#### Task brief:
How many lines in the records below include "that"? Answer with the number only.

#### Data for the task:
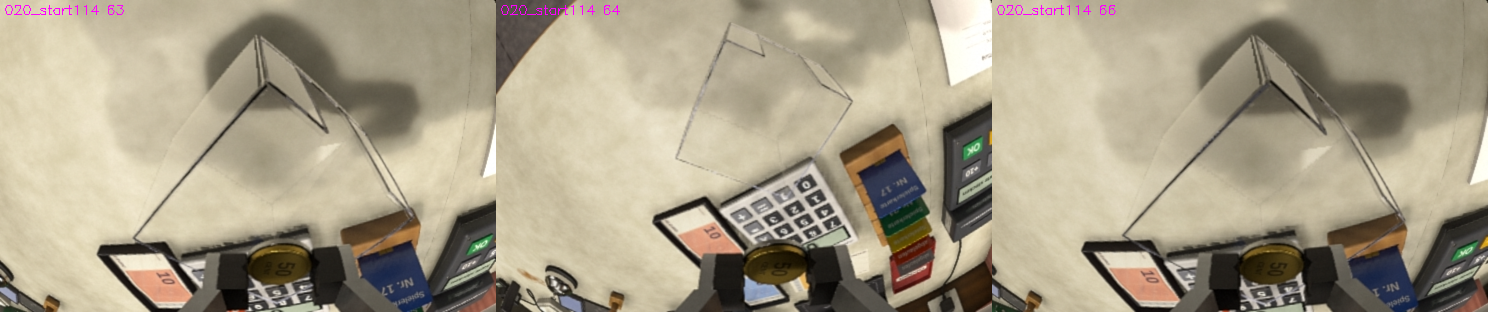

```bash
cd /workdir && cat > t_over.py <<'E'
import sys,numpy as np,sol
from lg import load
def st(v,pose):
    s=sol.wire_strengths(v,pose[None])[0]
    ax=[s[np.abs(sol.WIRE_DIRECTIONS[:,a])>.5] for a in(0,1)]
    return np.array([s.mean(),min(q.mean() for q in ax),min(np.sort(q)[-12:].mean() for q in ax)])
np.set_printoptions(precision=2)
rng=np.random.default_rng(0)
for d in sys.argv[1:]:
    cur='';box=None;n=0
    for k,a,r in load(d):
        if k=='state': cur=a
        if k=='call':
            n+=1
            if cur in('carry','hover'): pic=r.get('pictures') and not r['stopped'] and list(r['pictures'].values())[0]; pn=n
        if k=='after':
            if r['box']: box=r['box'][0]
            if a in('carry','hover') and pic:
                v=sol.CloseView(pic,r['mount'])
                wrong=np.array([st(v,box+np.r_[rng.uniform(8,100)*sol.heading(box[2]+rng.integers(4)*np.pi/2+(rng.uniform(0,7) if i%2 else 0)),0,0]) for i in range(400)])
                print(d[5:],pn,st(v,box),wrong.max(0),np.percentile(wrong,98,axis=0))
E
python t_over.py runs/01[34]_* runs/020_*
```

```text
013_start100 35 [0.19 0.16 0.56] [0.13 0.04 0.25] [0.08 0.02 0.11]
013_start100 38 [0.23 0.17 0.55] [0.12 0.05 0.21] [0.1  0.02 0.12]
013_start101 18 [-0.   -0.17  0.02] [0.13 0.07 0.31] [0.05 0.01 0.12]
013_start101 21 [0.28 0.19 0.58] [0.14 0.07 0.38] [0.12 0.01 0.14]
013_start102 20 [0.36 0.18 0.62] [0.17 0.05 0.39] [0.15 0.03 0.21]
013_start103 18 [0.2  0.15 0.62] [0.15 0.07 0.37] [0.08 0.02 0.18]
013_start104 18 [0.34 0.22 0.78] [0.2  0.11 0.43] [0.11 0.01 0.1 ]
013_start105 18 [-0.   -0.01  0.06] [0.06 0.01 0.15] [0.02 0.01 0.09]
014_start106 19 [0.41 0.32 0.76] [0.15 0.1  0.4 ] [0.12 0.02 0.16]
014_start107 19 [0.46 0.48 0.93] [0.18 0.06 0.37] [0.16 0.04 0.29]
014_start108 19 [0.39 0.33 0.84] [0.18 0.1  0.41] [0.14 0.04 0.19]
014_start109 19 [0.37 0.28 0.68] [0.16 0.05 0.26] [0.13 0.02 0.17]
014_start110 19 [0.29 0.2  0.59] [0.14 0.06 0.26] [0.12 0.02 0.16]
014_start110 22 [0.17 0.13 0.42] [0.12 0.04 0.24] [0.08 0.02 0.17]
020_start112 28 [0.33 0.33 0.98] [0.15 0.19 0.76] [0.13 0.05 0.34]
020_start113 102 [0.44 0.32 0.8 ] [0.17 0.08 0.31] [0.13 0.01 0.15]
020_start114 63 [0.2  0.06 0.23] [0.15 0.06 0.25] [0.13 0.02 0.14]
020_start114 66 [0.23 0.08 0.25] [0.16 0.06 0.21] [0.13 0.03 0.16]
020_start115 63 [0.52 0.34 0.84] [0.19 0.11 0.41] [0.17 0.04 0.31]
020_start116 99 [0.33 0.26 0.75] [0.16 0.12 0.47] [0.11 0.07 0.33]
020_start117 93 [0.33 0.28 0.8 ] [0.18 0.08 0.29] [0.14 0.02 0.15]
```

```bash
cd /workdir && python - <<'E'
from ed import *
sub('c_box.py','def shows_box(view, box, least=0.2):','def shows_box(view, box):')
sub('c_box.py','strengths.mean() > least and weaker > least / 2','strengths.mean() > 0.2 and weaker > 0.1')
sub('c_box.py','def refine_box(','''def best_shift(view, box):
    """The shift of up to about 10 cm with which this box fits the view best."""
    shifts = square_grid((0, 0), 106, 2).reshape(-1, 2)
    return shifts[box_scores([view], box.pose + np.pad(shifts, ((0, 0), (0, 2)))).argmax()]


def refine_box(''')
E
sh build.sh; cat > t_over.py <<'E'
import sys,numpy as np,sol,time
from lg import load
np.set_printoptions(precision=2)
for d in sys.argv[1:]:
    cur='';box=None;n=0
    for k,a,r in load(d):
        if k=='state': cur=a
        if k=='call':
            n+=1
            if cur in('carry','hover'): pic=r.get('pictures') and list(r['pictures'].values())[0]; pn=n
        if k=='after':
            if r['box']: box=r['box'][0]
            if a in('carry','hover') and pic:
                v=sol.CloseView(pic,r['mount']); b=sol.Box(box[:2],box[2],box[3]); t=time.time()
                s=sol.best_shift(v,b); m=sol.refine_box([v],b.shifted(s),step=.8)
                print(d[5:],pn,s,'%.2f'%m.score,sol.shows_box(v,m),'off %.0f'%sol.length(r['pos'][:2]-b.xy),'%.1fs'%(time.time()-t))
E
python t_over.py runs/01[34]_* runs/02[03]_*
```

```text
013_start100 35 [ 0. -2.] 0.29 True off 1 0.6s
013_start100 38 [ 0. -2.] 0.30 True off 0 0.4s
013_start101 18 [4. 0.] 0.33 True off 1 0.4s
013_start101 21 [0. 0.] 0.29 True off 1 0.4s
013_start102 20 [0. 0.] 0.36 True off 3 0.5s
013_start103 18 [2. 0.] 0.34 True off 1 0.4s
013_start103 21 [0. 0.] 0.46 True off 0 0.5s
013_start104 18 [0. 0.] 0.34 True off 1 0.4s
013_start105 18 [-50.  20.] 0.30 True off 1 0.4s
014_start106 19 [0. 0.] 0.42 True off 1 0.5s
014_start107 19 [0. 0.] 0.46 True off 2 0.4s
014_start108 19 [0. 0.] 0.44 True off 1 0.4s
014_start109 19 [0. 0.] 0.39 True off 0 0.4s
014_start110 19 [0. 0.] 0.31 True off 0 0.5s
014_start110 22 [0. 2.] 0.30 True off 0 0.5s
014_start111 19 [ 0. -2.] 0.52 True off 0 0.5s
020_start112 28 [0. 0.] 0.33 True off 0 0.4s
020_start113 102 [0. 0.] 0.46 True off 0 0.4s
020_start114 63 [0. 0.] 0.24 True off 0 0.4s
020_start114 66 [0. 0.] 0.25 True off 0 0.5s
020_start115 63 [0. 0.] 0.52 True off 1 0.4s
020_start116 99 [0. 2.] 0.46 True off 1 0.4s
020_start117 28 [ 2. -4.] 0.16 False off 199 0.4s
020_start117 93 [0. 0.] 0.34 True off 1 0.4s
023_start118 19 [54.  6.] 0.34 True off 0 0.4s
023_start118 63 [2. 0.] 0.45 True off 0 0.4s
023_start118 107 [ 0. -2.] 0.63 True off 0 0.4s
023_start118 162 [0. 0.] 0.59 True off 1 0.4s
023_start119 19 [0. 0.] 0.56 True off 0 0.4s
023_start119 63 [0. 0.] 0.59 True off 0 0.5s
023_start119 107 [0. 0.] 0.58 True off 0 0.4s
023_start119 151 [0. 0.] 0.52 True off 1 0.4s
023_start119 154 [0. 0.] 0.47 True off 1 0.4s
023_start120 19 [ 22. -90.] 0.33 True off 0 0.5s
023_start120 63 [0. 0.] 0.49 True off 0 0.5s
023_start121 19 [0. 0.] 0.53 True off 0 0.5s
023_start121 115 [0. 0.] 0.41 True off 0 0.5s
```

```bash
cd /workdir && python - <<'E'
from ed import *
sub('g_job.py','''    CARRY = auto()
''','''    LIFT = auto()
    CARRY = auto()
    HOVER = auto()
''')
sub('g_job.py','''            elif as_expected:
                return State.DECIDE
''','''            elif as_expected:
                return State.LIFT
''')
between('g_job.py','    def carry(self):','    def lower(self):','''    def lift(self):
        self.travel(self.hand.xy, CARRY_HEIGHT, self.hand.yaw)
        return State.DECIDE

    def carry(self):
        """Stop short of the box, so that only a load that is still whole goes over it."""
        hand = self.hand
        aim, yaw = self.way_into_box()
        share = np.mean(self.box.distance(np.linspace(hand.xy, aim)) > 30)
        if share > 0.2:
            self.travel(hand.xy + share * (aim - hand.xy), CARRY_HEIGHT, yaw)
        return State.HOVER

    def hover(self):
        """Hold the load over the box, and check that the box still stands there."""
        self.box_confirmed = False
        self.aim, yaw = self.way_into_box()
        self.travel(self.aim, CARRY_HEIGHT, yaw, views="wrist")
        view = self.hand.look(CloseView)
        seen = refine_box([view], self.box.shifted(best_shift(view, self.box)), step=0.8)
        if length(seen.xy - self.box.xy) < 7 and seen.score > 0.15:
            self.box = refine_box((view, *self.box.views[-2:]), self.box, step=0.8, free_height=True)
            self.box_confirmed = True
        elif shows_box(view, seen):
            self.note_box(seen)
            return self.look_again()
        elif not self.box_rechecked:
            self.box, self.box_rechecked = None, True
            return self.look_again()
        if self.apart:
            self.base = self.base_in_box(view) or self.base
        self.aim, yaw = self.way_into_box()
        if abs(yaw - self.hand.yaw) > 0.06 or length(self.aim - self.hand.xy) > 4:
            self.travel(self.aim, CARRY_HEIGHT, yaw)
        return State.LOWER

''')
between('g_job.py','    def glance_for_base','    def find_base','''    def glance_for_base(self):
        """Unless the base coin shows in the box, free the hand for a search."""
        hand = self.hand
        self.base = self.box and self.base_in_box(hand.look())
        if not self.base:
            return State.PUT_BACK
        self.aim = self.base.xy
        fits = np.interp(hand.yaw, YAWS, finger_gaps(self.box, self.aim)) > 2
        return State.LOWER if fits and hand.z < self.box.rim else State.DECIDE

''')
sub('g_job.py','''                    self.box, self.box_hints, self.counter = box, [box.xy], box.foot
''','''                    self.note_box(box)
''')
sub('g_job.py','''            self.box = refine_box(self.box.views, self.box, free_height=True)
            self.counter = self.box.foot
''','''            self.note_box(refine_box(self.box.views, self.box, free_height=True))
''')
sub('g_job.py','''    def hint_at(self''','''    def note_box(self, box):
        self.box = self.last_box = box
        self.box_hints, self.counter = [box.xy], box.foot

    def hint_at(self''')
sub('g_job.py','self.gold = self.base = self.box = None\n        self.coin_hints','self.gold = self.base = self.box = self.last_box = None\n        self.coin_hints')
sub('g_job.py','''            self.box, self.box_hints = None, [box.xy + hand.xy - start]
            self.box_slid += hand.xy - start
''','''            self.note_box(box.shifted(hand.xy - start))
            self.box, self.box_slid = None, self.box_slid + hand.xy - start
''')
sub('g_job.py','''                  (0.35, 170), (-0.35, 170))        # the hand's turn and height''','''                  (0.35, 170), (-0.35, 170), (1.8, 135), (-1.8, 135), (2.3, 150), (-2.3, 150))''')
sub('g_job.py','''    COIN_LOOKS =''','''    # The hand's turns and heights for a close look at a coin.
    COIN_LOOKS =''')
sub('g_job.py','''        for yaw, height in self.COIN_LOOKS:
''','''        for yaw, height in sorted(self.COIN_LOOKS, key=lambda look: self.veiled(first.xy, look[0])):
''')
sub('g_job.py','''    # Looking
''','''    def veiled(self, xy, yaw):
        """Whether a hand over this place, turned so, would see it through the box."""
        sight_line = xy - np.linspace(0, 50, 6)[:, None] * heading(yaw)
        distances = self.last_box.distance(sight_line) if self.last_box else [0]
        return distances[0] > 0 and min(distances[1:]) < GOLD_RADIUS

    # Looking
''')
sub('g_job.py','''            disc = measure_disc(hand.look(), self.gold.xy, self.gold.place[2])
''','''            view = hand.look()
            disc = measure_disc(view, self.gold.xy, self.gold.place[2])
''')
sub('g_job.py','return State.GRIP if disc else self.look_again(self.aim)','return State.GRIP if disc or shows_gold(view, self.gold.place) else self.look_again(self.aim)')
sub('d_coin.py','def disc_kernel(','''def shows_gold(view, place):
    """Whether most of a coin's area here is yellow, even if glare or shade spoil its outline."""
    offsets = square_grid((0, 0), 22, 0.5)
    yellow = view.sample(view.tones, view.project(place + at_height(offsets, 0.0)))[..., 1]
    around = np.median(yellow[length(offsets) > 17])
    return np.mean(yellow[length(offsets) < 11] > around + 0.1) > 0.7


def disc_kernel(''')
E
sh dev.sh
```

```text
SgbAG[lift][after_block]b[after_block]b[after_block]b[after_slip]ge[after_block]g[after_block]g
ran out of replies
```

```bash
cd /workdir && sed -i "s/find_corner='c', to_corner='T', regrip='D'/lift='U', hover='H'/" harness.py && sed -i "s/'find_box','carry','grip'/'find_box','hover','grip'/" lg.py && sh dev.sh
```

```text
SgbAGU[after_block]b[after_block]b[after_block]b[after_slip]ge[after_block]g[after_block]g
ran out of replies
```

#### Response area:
2